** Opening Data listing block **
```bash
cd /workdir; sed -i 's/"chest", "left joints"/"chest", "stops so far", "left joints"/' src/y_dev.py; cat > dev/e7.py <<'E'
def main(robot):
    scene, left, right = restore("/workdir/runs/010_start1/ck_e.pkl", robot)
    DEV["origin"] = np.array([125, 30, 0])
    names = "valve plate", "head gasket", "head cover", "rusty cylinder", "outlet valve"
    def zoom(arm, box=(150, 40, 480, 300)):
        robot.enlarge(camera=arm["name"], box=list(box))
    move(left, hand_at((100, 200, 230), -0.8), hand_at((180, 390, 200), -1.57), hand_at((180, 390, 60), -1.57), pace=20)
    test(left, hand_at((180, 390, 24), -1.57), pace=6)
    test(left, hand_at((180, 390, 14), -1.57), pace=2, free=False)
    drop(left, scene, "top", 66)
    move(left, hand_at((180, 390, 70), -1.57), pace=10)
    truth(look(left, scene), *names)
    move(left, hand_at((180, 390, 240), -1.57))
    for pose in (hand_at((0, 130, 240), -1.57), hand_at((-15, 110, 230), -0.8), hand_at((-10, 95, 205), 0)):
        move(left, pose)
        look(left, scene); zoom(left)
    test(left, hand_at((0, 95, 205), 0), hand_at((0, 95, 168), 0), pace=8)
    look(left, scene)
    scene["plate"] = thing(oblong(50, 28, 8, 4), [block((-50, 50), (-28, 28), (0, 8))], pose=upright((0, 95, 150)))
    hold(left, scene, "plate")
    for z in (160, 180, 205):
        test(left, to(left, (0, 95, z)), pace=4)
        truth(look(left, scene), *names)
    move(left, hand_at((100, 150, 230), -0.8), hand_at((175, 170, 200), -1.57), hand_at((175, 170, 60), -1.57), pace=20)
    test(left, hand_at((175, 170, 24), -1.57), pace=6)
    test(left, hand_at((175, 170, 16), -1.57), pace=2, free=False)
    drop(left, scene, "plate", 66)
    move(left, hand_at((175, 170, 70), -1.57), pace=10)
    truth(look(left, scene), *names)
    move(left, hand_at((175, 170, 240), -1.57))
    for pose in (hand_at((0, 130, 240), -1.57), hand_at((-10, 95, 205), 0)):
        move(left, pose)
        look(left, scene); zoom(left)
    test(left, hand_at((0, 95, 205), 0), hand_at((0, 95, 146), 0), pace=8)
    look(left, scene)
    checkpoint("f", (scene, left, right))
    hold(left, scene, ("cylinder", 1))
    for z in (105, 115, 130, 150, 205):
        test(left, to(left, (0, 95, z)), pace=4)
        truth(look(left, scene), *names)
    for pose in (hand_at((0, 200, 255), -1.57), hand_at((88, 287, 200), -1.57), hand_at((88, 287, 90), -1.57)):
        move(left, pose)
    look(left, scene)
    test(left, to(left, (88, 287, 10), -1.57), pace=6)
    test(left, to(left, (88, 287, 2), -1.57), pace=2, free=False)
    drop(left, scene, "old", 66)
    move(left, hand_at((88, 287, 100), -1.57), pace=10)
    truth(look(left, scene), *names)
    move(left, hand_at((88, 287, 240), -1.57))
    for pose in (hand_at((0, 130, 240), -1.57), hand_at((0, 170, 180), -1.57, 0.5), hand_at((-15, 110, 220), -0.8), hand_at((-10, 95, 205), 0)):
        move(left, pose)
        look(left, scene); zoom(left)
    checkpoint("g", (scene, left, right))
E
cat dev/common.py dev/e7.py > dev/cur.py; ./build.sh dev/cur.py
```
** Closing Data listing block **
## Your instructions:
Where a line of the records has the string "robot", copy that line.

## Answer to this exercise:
def main(robot):
    scene, left, right = restore("/workdir/runs/010_start1/ck_e.pkl", robot)
        robot.enlarge(camera=arm["name"], box=list(box))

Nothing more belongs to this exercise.